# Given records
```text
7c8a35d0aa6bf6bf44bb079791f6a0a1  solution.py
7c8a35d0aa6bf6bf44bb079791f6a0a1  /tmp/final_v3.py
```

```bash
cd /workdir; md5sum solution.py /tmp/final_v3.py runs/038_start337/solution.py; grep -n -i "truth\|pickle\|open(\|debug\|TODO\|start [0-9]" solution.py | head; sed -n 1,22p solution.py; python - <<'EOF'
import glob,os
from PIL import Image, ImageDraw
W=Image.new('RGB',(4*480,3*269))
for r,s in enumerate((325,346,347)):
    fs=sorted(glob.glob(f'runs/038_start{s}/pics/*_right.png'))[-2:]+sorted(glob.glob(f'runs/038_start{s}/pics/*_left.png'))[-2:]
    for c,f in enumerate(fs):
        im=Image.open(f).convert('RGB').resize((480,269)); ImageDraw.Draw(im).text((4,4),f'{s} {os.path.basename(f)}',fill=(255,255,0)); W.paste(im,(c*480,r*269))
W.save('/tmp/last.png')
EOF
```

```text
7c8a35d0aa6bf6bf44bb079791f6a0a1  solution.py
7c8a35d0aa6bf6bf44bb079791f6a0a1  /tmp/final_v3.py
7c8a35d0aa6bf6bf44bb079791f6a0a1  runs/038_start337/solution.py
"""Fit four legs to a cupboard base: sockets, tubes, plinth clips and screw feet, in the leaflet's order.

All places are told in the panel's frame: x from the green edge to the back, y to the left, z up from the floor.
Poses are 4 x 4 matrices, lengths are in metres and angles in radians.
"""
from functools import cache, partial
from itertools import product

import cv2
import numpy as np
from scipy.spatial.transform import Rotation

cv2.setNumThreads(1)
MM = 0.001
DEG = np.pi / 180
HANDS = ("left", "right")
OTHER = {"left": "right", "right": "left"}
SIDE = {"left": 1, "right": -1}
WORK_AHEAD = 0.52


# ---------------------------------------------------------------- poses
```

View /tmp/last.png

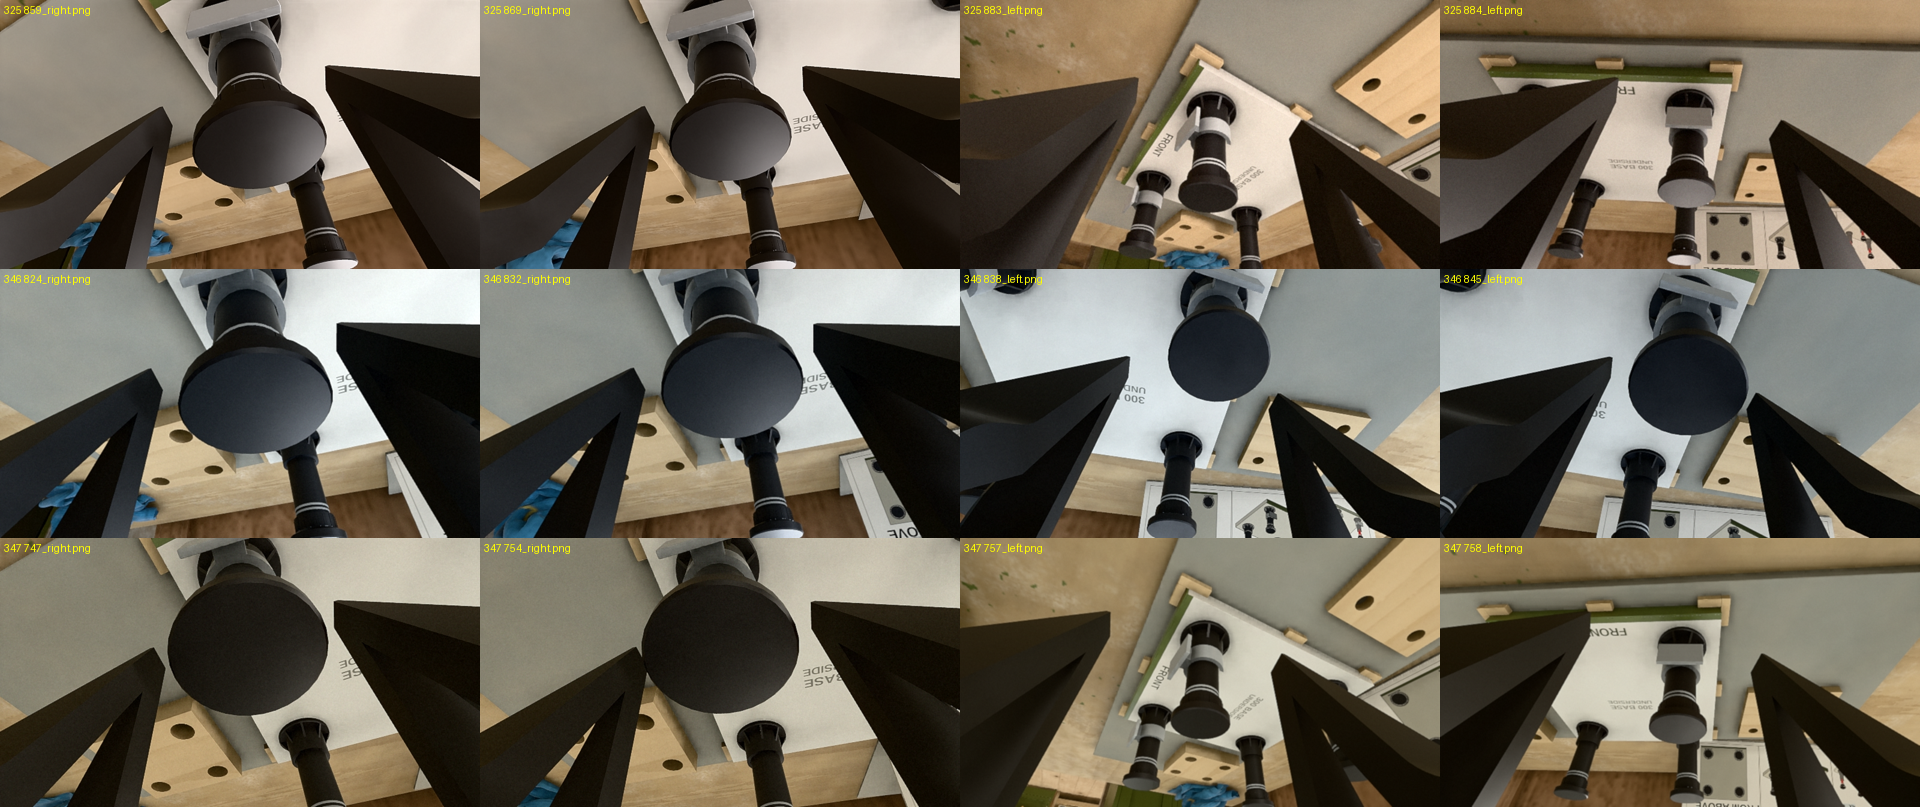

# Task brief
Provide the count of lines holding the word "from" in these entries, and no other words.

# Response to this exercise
5